The court heard he then got into the back of his dad’s taxi. DS Burrows said at 4.39pm Sharpe received an automated payment message for the M6 toll and then CCTV showed him refuelling the car at a BP garage in Chievely. At 6.44pm Melanie Smith sent him a message that said “don’t leave him till u now he’s safe x”.
The prosecution said Sharpe later made the return journey from Portsmouth back to Liverpool, while Connor Smith made the journey to Spain. The court heard his passport was used at the Hotel Mediodia in Madrid on December 10 while recovered phone data showed pictures of him in the Mijas area in January 2022.
During the prosecution’s opening Mr Wright told the jury that Wilson and Smith had travelled on foot to the “kill point”, wearing black face masks and gloves and with their hoods pulled up. He added once there the two gunmen “were in the area knowing that Nyle Corrigan was going to be present. They were waiting for him and this was a trap.”
Mr Wright told the jury that Mr Corrigan’s killers “exchanged words with their target before and after the shot”, that went through his spine and shredded an artery. They then left him to die before they used his Sur-Ron electric bike to escape.
The court previously heard that “the origins of the dispute lie with a man called Liam Cohen”. Mr Wright said Mr Cohen also lived on Little Moss Hey with his partner Kayleigh Donnelly and had previously been on good terms with Mr Corrigan but the relationship “had soured” because of an unpaid debt.

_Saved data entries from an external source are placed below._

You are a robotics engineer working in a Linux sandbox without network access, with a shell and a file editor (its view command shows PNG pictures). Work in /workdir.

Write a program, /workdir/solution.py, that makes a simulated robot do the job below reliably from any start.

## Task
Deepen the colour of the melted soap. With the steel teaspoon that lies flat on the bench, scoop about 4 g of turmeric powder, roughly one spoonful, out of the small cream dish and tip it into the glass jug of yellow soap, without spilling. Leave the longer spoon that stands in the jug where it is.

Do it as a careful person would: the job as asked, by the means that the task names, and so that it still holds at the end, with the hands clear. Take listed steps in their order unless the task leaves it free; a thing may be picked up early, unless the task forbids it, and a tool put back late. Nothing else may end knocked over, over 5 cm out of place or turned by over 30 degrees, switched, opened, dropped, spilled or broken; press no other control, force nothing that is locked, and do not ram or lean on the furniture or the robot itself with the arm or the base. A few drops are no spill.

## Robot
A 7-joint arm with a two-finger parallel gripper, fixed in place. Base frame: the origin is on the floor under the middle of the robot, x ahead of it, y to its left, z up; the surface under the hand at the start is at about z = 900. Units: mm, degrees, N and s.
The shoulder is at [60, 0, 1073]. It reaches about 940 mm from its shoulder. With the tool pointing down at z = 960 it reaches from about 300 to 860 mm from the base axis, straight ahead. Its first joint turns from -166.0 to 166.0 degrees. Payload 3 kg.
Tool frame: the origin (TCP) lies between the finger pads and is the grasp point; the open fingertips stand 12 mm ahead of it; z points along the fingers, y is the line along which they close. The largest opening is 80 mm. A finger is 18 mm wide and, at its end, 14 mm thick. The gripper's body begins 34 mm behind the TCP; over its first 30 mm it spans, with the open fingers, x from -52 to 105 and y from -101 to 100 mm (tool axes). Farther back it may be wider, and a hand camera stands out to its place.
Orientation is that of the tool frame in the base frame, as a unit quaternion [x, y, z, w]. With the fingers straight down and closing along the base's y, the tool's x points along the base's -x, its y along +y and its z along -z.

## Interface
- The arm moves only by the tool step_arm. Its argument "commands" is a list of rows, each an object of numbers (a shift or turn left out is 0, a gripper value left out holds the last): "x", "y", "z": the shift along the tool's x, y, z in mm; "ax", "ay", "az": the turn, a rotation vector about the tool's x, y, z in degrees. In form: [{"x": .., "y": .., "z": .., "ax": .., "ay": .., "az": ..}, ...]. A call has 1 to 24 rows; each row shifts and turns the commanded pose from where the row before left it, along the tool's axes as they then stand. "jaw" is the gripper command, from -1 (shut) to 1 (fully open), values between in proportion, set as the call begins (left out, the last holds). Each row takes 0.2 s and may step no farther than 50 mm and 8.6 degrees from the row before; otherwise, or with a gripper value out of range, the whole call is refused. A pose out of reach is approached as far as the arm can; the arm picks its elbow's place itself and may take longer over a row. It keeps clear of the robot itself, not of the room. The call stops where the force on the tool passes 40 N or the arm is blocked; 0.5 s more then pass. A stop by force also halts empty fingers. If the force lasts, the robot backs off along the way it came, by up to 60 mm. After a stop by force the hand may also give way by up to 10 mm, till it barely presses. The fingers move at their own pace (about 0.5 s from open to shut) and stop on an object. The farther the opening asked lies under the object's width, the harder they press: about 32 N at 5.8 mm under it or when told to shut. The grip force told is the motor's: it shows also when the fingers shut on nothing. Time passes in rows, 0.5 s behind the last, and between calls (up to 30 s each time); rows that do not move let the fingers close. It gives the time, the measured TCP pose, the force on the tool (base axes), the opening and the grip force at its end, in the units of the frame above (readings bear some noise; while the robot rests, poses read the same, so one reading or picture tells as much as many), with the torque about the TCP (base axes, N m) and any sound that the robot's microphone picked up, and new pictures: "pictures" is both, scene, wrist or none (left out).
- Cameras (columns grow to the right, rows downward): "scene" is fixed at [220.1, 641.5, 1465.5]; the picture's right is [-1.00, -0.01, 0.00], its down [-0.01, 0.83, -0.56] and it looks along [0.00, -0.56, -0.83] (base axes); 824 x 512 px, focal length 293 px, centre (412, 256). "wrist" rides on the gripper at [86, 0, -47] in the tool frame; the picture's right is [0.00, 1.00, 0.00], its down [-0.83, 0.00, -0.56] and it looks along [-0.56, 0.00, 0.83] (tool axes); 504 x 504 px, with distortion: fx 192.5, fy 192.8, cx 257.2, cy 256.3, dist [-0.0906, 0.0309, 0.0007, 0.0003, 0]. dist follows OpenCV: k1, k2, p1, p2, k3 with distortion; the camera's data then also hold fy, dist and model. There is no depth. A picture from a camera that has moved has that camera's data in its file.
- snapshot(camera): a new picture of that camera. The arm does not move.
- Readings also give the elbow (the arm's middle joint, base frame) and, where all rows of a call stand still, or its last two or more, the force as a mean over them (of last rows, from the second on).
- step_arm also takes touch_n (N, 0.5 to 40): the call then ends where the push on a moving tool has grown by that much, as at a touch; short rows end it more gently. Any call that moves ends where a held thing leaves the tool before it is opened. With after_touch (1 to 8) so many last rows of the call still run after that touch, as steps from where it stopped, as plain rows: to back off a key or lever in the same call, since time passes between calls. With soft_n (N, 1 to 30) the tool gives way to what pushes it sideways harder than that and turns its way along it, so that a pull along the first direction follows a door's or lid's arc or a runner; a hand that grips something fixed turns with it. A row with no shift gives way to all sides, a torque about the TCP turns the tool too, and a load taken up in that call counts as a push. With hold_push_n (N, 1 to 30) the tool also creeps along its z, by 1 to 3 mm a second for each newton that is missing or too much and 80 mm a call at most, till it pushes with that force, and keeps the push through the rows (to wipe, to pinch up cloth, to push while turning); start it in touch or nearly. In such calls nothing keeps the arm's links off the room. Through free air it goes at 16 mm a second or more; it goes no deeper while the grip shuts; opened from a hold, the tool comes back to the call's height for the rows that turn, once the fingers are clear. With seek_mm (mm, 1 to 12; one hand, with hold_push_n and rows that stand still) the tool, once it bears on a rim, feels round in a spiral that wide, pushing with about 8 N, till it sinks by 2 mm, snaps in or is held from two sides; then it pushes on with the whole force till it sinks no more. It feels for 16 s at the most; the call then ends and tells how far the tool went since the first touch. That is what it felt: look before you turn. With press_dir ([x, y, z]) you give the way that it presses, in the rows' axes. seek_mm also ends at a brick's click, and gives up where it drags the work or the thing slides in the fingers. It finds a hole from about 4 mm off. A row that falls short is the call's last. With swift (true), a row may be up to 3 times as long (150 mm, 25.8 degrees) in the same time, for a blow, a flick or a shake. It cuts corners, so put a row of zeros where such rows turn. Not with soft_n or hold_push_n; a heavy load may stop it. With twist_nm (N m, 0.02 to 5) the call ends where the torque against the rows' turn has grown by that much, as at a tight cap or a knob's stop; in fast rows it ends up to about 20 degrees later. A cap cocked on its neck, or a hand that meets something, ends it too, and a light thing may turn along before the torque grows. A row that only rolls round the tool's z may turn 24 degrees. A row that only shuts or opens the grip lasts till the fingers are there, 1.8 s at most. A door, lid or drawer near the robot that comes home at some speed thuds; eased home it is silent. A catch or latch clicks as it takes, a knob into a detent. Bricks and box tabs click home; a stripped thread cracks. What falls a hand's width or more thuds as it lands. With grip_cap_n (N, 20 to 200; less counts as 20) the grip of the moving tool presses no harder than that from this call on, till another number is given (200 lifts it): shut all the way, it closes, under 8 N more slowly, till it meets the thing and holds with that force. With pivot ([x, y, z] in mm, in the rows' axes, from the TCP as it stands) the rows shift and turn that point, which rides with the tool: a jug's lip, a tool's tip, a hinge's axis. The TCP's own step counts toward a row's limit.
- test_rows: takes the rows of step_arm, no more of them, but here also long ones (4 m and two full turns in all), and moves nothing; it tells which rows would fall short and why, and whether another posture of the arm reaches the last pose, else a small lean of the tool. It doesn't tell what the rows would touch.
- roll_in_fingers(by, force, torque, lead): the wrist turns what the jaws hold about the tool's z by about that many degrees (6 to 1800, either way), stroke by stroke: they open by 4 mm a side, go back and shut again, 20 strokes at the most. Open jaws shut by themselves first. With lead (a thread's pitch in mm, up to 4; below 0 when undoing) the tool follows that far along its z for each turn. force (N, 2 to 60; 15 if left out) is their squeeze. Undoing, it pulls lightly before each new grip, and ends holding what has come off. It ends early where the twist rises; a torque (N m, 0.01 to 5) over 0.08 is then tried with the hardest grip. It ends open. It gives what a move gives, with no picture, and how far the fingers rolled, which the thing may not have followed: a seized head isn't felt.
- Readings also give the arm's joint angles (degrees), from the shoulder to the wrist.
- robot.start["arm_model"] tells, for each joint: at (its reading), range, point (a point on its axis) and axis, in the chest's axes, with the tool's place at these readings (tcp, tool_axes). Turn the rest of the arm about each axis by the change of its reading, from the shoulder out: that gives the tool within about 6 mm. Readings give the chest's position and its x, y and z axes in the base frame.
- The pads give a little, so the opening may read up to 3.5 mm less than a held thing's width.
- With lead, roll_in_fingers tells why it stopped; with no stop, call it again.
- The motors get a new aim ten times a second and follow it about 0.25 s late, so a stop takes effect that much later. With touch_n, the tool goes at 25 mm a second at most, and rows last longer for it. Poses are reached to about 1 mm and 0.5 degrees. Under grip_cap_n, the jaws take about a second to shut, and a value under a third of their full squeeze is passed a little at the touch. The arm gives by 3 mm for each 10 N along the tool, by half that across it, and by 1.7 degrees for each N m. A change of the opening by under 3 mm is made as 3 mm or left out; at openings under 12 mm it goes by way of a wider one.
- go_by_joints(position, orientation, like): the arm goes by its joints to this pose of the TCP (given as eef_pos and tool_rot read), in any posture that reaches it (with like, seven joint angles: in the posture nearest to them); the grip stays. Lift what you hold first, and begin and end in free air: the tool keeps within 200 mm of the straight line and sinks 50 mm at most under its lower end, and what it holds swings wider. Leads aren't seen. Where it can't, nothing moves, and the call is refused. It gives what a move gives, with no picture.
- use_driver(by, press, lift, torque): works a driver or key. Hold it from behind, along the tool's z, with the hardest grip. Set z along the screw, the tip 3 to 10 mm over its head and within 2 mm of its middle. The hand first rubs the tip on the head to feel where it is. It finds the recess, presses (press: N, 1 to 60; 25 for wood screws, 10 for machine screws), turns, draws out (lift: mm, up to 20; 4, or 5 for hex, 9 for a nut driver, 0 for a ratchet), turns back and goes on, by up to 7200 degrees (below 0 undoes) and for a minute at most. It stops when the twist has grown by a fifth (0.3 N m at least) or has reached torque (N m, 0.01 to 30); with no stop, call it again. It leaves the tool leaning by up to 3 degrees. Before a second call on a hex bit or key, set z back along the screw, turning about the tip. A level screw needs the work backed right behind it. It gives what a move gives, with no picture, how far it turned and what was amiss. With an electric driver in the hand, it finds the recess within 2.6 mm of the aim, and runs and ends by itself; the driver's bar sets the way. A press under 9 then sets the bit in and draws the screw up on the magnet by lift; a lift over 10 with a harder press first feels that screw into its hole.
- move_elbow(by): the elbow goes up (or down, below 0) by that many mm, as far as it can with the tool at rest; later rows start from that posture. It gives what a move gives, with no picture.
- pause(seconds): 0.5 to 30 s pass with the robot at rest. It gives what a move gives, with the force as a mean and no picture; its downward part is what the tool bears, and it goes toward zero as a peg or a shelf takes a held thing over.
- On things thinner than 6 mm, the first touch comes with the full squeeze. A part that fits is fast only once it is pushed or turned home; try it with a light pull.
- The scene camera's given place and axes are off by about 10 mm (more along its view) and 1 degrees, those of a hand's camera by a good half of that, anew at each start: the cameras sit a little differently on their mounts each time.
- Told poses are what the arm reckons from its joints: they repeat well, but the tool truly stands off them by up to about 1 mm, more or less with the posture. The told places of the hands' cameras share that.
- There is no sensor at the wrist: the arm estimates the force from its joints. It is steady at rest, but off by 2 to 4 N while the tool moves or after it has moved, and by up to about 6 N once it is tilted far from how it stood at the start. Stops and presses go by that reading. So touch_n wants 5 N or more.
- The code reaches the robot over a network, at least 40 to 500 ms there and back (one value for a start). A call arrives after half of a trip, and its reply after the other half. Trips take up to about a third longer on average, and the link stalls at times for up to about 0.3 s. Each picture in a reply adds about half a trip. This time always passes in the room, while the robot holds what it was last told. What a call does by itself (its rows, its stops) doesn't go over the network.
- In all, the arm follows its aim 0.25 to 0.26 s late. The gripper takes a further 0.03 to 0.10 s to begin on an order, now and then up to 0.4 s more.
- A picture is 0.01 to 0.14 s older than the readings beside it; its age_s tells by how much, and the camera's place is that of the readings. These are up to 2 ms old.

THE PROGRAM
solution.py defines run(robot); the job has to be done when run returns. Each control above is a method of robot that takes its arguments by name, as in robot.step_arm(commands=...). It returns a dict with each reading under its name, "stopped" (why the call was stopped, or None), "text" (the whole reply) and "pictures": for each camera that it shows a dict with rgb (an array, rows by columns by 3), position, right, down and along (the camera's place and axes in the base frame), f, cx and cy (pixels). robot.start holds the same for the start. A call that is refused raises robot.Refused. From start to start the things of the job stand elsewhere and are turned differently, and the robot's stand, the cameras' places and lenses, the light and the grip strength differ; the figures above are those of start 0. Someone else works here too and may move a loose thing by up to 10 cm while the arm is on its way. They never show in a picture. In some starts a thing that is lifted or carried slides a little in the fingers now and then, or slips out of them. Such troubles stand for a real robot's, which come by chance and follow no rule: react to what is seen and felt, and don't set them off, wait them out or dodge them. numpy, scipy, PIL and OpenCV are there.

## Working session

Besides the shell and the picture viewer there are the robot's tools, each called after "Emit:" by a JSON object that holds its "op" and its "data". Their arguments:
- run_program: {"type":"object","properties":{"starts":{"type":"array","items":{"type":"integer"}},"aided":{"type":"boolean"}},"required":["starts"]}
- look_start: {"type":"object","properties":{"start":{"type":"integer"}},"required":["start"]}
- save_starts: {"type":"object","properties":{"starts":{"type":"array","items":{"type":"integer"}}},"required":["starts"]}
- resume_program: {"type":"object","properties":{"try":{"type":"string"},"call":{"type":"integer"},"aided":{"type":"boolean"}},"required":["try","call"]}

The court heard the dispute culminated on November 9 when Mr Corrigan sent Ms Donnelly a message calling her a “cheeky c***”. Mr Wright said the “minor debt” escalated and an “irritated” Mr Cohen had “brought in” distant relative Wilson.
The prosecution said a team of men later gathered around Wilson and went to Mr Corrigan’s house demanding to know where he was. Mr Wright told the court that the group said “Nyle was dead”, and when Ms Corrigan left to go to her granddad’s house they followed her in the car and shouted her brother “should not start something if he wasn’t going to finish it”.
Coggins, of The Spinney, Stockbridge Village; Llewellyn, formerly of Olivette Way, St Helens; Smith of Midway Road in Huyton; Wilson, of no fixed address, and Melanie Smith and Mark Sharpe, both also of Midway Road, deny the charges before them. The trial before Mr Justice Goose continues.